To compare vitamin A levels in MS patients and controls, and to investigate whether vitamin A levels are associated with relapse risk.
In a case-control study all-trans-retinol levels were compared between 31 RRMS patients and 29 matched controls. In a prospective longitudinal study in 73 RRMS patients, serum samples for all-trans-retinol measurements were taken every eight weeks. Associations between all-trans-retinol concentrations and relapse rates were calculated using Poisson regression with the individual serum levels as time-dependent variable.

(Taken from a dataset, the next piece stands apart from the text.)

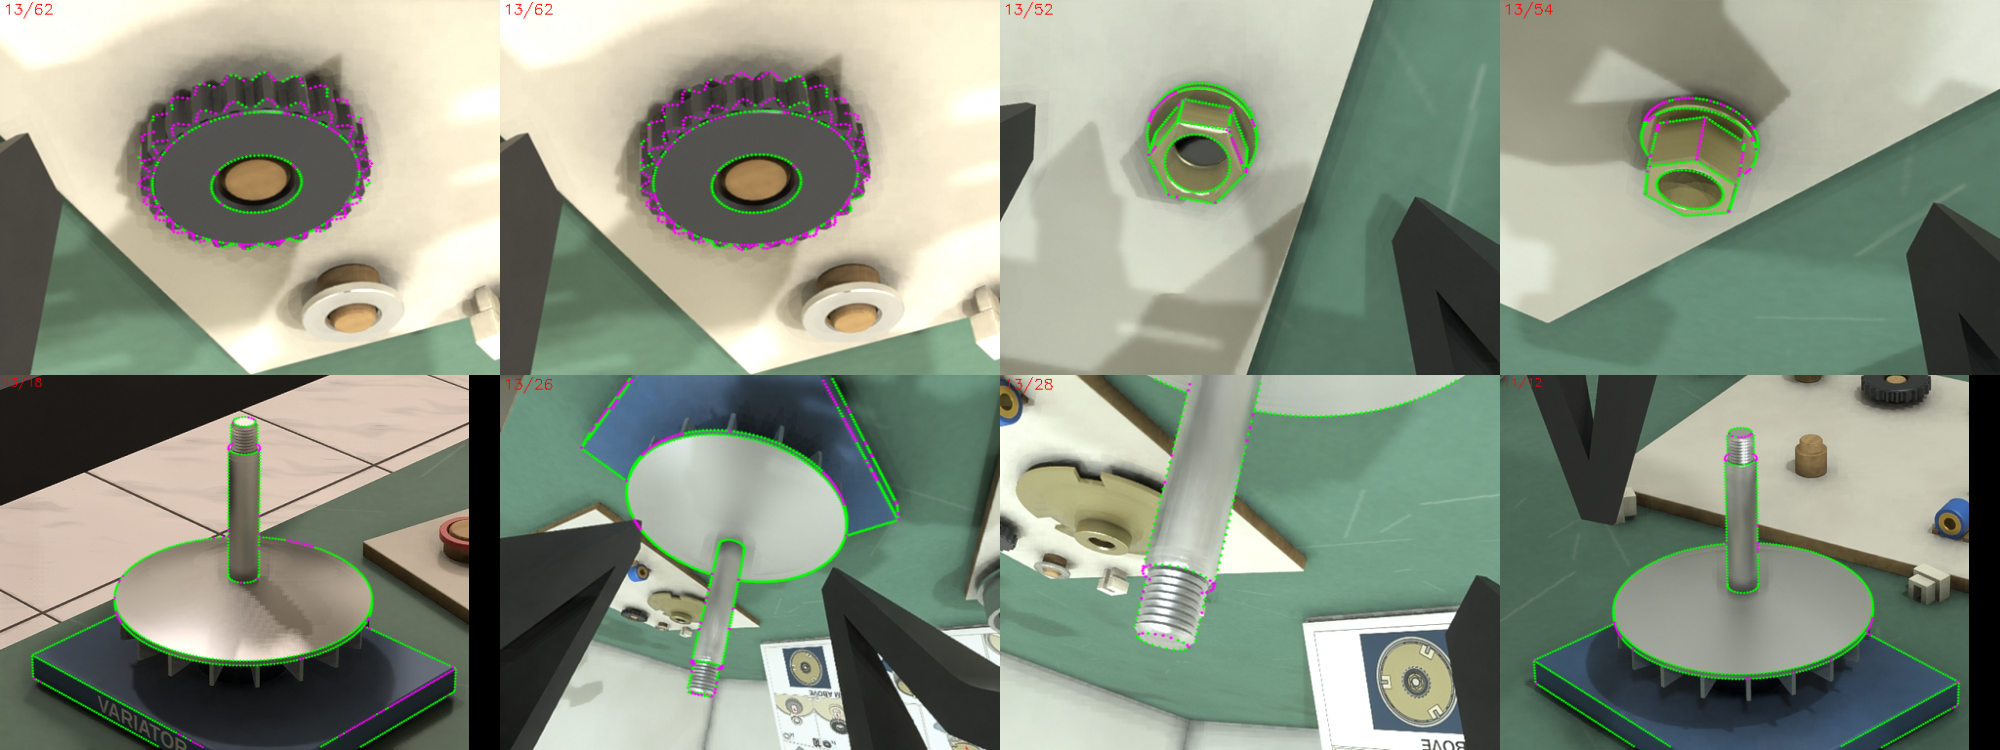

Associations between vitamin A and vitamin D were calculated.
Mean vitamin A levels were lower in patients (2.16μmol/l) than in controls (2.44μmol/l) but with borderline significance (p=0.05). In the longitudinal study, during follow-up (mean 1.7 years), 58 patients experienced a total of 139 relapses. Monthly moving averages of all-trans retinol levels were categorized into tertiles: a low (<2.9μmol/l), medium (2.9-3.7μmol/l) and high level (>3.7μmol/l). Relapse rates were not associated with serum all-trans retinol levels (p>0.2), in univariate nor in multivariate analysis. Serum concentrations of all-trans-retinol and 25-OH-vitamin D were positively correlated, although this correlation was weak (r=0.15).
We did not find evidence for a role for vitamin A in the disease course of RRMS. We did find an association between vitamin A and D levels in the RRMS patients, possibly explained by dietary products that contain both fat-soluble vitamins.
维生素A是一种多功能维生素,可抑制Th17细胞的形成,而Th17细胞可能参与多发性硬化症(MS)复发的发生过程。此外,它还能促进调节性T细胞(Treg)的形成。因此,可以推测MS患者体内的维生素A水平低于健康对照者,且维生素A可降低复发缓解型多发性硬化症(RRMS)患者的复发风险。
比较MS患者和对照者的维生素A水平,并研究维生素A水平是否与复发风险相关。
在一项病例对照研究中,比较了31例RRMS患者和29例匹配对照者的全反式视黄醇水平。在一项对73例RRMS患者进行的前瞻性纵向研究中,每8周采集一次血清样本用于全反式视黄醇测量。使用泊松回归计算全反式视黄醇浓度与复发率之间的关联,将个体血清水平作为时间依赖性变量。计算维生素A与维生素D之间的关联。
患者的平均维生素A水平(2.16μmol/l)低于对照者(2.44μmol/l),但差异接近显著水平(p = 0.05)。在纵向研究中,随访期间(平均1.7年),58例患者共经历了139次复发。全反式视黄醇水平的每月移动平均值被分为三个三分位数:低水平(<2.9μmol/l)、中等水平(2.9 - 3.7μmol/l)和高水平(>3.7μmol/l)。在单因素和多因素分析中,复发率均与血清全反式视黄醇水平无关(p>0.2)。全反式视黄醇和25 - 羟基维生素D的血清浓度呈正相关,尽管这种相关性较弱(r = 0.15)。
我们没有发现维生素A在RRMS病程中起作用的证据。我们确实发现RRMS患者的维生素A和D水平之间存在关联,这可能是由同时含有这两种脂溶性维生素的饮食产品所解释的。